The Short-Sightedness of Punishing Poverty

I am feeling rather infuriated by a news story shared in this post by a blog I follow called The 13th Juror.  In a nutshell, the city of Ashland, Oregon is considering what to do about the people experiencing homelessness who spend time in the downtown and have dozens or even hundreds of unpaid tickets around ‘public nuisance’ citations.  Their proposed solution?  To create an exclusion zone where people with unpaid tickets could not enter or face being arrested for criminal trespassing.  The police chief justifies this by saying that this multiple tickets are contributing to long-term homelessness as they are a barrier to employment.

So, guess what the punishment is for criminal trespassing?  Short jail time and a $2,000 fine.  Am I the only one who sees this as incredibly backward?  If we see that ticketing is an impediment to escaping homelessness, then why keep ticketing?  It’s not that people want to be ticketed.  If there were public washrooms downtown they would not urinate outdoors.  If they weren’t addicted they would not be drunk in public on a weekday afternoon.  Enhancing the punishment does absolutely nothing to rectify the situation, it is extremely short-sighted.

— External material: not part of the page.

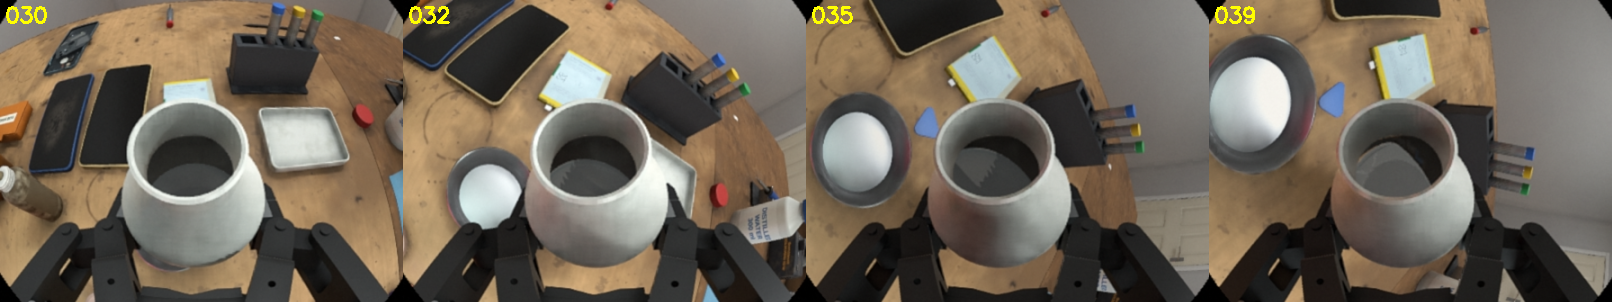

However, unfortunately this is too often the rationale of police services that focus on punitive measures and an ‘illegitimate public’, rather than being connected to the broader solutions of social services.  I hope such a measure would never be considered here in London, but I’m nervous about what downtown renewal may be conceptualized as.

3 thoughts on “The Short-Sightedness of Punishing Poverty

  1. Speaking of police officers, and the mentality that dominates various forces, has the LHON thought about doing anything to try and educate or inform cops? I’m generally skeptical about such efforts (cf. “The Story of Jane Doe” and “Our Enemies in Blue” for more on why working with cops tends to be a lost cause) but, who knows, maybe y’all will be able to make a breakthrough. Sometimes my skepticism is misplaced.

    • Thanks Dan. We would love to work more closely with the London Police Department, though I have yet to find the best ‘in’. Our work is all about networking, and having the right people at the right tables that can make things happen. Perhaps I need to be more intentional in seeking out some people, for example one of our agencies has a community advisory board that includes a police officer.

      • In Vancouver there are a couple of ex-police officers who do really great work and whom I respect a great deal. Maybe you should turn to those people first and see what they have to say.